We acknowledge some limitations in this study. Primarily, there are inherent limitations to a registry-based study, including sampling bias, recall bias, and patients being enrolled at a single timepoint. Our study was also limited by the fact that we could not obtain laboratory confirmation (via serology testing) of COVID-19 infection in many patients. Additional testing will provide even more evidence for the relevance of these findings to confirmed COVID-19 infection.

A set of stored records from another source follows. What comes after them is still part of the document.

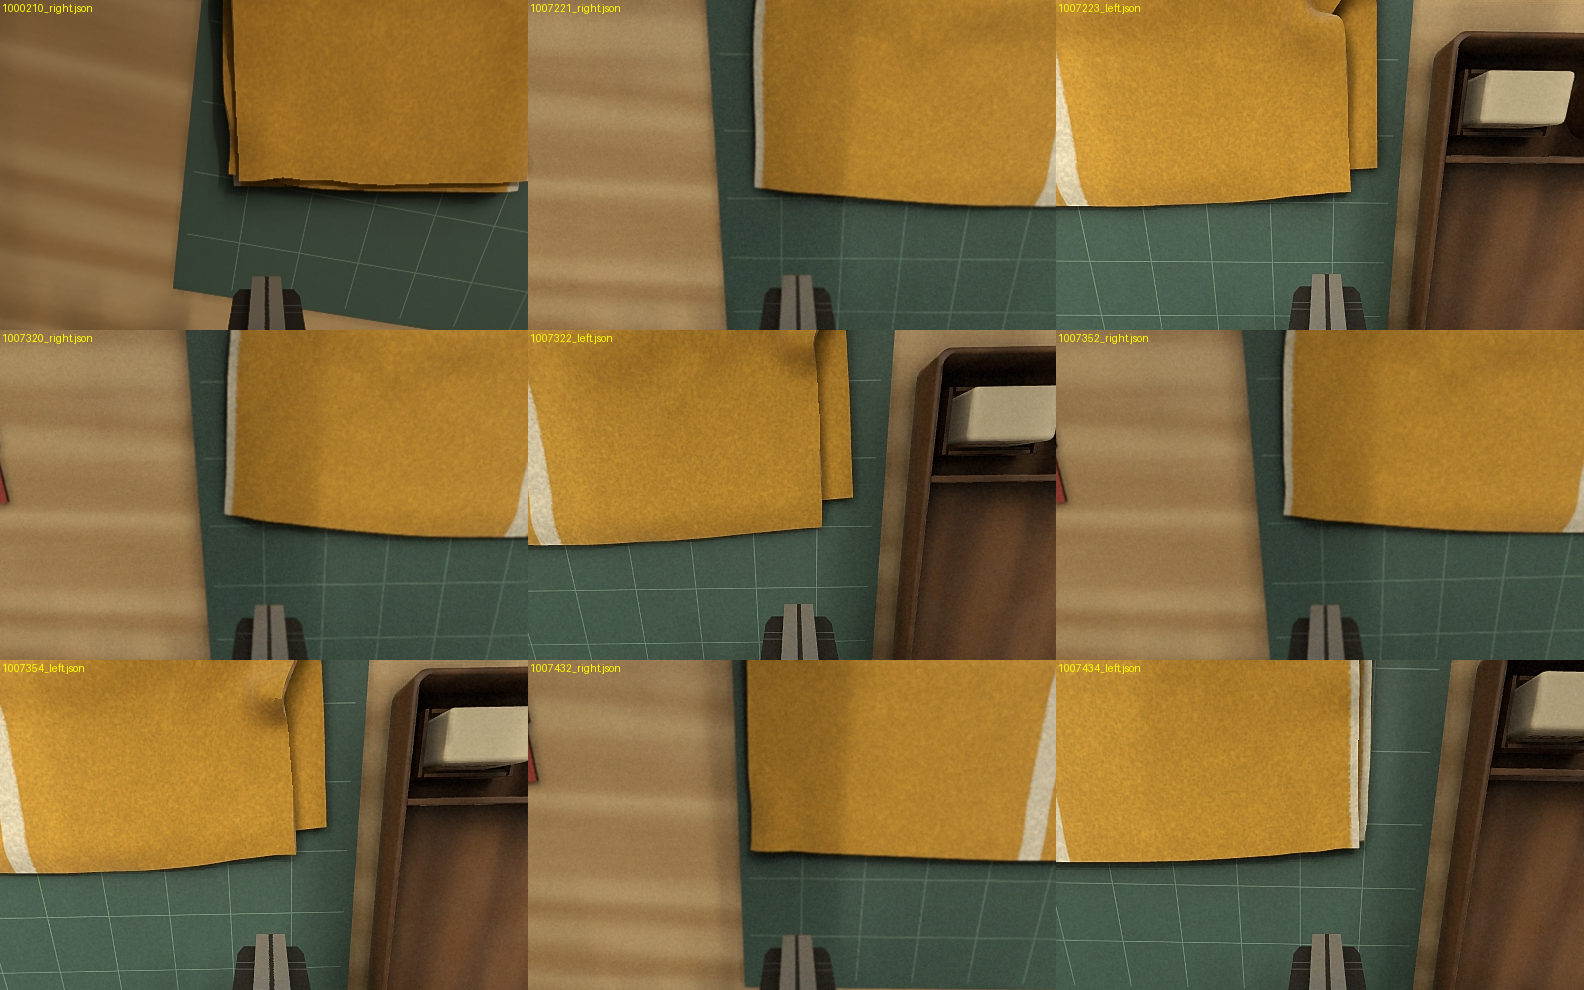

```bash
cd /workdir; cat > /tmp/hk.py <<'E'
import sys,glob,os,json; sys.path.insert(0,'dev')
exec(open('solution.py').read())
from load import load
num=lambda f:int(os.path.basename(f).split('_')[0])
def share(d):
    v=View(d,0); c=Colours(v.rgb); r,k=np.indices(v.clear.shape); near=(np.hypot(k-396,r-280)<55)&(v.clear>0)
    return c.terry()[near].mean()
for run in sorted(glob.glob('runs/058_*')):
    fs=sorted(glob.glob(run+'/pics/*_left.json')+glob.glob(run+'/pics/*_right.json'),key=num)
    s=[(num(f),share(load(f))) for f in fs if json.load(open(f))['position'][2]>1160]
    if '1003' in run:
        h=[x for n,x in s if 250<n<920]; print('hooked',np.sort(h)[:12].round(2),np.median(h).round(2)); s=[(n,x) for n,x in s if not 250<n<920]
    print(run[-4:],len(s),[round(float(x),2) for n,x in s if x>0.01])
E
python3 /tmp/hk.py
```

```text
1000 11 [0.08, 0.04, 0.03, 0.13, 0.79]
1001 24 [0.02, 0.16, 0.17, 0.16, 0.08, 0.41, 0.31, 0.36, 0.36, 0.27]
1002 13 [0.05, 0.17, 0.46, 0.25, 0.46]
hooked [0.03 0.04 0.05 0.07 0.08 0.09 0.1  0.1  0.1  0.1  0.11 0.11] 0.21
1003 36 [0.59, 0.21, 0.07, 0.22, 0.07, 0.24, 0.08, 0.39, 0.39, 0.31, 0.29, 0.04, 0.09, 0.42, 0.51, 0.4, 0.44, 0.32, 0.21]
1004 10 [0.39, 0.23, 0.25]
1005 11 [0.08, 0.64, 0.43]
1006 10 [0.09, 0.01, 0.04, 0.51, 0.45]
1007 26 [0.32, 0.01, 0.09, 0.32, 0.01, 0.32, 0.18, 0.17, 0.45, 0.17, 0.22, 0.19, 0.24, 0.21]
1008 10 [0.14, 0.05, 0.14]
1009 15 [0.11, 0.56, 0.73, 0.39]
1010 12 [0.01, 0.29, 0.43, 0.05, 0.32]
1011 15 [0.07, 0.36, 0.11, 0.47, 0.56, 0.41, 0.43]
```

Future studies are needed to understand the implications of our findings for other specific viral conditions. Furthermore, biomarker-based studies may provide added support for the proposed mechanism by which Th2 blockade might produce the results seen in this study. Additionally, understanding the immune response to COVID-19 vaccination in patients on immunomodulatory medications will be crucial as vaccination becomes increasingly widespread. Lastly, further studies in other inflammatory conditions commonly treated with immunomodulatory medications will be needed as well. The present study is the first to demonstrate the significant protection potentially offered by Th2-targeting with dupilumab in reducing symptom incidence and severity compared to other treatments for AD in the context of COVID-19 infection. These findings have important implications, not only for the millions of moderate-to-severe AD patients in this country exposed to COVID-19 and other viral infections, but potentially for patients with chronic atopic and other conditions on immunomodulatory medications.